First to trace the Shaws who have lived on the site: Roger, the pioneer, born in England, came with his wife to Cambridge before 1636, and bought land of John Cross and built upon it, a few rods west of the present house. His two wives were Anne, and second, Susanna, widow of William Tilton. They had seven children, five boys and two girls. He died in 1661,

Benjamin, son of Roger, born in Cambridge, married Esther Richardson, died 1718; his wife lived to be 91 and died in 1736, after she had borne 12 children.

Edward, born 1695, married Mary Johnson first and Abigail Marshall second. Edward, Jr., born 1724, married Ruth Fellows, and died 1787. John, youngest son of Edward, Jr., bap. 1761, married Zipporah Towle. Simeon Brackett, born 1804, married Jane Perkins in 1829 and seven years later started building the house of the picture, and it was moved into during 1839.

The house was made for two families and the only children of Brackett were two sons, Simeon, born 1831 and John Brackett, born 1836, and the two sons married and lived and died each in his half of the house.

Simeon, son of Brackett, married Sarah Elizabeth Lamprey in 1865; and they lived reared six children and died in the house.

Simeon Albert, son of Simeon, born 1856, married Abbie Isabel Cole. Their three children were Elroy Garfield, born, 1881, Everett Simeon, born 1885, Ethel Brooks, born 1887.

Roy (Elroy) married in 1902 to Jessie Crosby of the South Road in Hampton Falls, a daughter of Charles and Abby Tarlton Crosby. Mr. Shaw died in Sept of last year (1958) lacking one month of being 78 and after he and Jessie had lived in the house 56 years.

Their son, Harold married into the ancient Batchelder family, his wife being Beatrice and they lived on the family site and in its house where have been born five children: Roger, now of New London, Conn., Wallace Albert, Elmer, Isabel (now Mrs. Frank Amazeen), Barbara, (now Mrs. Robert Belcher of East Kingston).

Wallace Albert married Miss Janet Weir of Newburyport, and they live in modern fashion, in a cozy trailer, a few rods from the old house and have two children, Wallace Albert, Jr., age 4 and Laurie Ann, age 2, who romp around the grass, being the 13th generation of Shaws born and living on this home-site.

Across the road is the family graveyard where are buried those who have lived and died there in older years.

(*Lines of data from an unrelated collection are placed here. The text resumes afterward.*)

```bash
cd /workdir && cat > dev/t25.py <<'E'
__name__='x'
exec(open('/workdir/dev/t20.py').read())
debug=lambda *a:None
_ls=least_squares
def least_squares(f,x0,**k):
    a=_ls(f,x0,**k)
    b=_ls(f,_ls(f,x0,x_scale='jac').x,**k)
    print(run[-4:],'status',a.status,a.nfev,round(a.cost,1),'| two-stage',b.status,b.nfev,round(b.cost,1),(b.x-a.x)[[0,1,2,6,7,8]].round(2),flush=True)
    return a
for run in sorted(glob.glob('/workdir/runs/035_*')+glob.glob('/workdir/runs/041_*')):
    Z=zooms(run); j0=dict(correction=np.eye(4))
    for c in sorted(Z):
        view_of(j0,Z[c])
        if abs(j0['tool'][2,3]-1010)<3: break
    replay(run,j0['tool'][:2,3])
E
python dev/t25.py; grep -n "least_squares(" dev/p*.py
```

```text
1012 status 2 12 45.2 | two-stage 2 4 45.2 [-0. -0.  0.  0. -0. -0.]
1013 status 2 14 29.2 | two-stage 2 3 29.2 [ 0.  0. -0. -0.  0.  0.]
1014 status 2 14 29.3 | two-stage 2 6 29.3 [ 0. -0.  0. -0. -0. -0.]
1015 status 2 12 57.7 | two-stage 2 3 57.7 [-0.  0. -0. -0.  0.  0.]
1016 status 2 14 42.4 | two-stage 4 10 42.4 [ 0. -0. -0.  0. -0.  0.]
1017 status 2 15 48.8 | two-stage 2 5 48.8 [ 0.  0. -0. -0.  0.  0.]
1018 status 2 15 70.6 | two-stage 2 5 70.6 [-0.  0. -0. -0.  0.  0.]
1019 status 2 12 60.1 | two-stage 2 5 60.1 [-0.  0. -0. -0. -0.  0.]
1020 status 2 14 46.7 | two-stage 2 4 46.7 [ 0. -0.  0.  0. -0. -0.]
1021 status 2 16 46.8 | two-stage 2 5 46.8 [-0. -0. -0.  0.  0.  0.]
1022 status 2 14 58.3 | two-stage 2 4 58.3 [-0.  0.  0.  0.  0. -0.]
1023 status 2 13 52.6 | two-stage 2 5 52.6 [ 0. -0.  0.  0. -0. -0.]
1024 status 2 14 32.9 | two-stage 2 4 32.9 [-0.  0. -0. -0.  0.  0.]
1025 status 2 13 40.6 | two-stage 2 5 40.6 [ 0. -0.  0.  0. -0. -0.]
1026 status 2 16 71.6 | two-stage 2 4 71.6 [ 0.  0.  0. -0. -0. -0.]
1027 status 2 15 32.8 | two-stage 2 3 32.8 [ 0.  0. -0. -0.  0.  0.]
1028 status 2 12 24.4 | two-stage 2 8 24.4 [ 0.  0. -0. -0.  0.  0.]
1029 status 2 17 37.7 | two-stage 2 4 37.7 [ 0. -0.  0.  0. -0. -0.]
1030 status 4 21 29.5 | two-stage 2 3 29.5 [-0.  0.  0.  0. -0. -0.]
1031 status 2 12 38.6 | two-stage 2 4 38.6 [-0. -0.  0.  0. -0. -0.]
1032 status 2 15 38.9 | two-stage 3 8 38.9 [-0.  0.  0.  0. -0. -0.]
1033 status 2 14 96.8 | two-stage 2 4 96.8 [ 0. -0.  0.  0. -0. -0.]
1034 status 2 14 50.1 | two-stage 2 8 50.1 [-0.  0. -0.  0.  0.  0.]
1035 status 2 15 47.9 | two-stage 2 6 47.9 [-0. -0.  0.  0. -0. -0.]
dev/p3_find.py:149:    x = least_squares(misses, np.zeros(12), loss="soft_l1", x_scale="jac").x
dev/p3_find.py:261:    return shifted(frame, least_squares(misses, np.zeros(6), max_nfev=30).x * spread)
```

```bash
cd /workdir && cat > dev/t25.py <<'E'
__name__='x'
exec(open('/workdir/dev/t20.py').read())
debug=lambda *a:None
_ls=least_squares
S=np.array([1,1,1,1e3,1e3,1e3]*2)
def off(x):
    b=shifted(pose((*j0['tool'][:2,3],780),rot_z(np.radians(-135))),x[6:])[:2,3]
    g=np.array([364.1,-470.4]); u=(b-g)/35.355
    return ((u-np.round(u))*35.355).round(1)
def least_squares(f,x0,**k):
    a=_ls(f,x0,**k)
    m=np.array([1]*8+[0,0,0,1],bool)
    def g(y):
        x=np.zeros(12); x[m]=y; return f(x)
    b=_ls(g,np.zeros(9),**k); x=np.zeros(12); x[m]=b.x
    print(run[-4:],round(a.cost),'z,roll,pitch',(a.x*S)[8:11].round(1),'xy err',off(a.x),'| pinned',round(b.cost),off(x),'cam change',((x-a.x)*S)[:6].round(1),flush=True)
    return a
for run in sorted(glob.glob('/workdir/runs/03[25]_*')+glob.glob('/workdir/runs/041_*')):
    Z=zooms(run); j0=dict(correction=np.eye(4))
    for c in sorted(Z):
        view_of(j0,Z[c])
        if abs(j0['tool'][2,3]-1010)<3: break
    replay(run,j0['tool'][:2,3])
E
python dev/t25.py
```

All except one, Benjamin, son of pioneer Roger, born here and dying here, the exact spot of burial not known. Benjamin died in debt in 1718 under the old English law that allowed a creditor to seize the body of a person in debt to him, whether such body being a living or dead person.

Benjamin's family buried their father the night of his death before any creditor could seize the body. Whether in the ancient graveyard or elsewhere on the farm is not known, but probably in the yard, anyhow they put up the gravestone which still stands over his reputed grave.

Family records show close affiliations and intermarriages with the Towle family; that is because the Towles were their nearest neighbor for they lived down on Taylor river, where the Towles collected for several generations the "tolls" over the causeway and bridge. One of these Towles moved up country where he died weighing 562 pounds, whether his mother or wife were Shaws, I have not run down.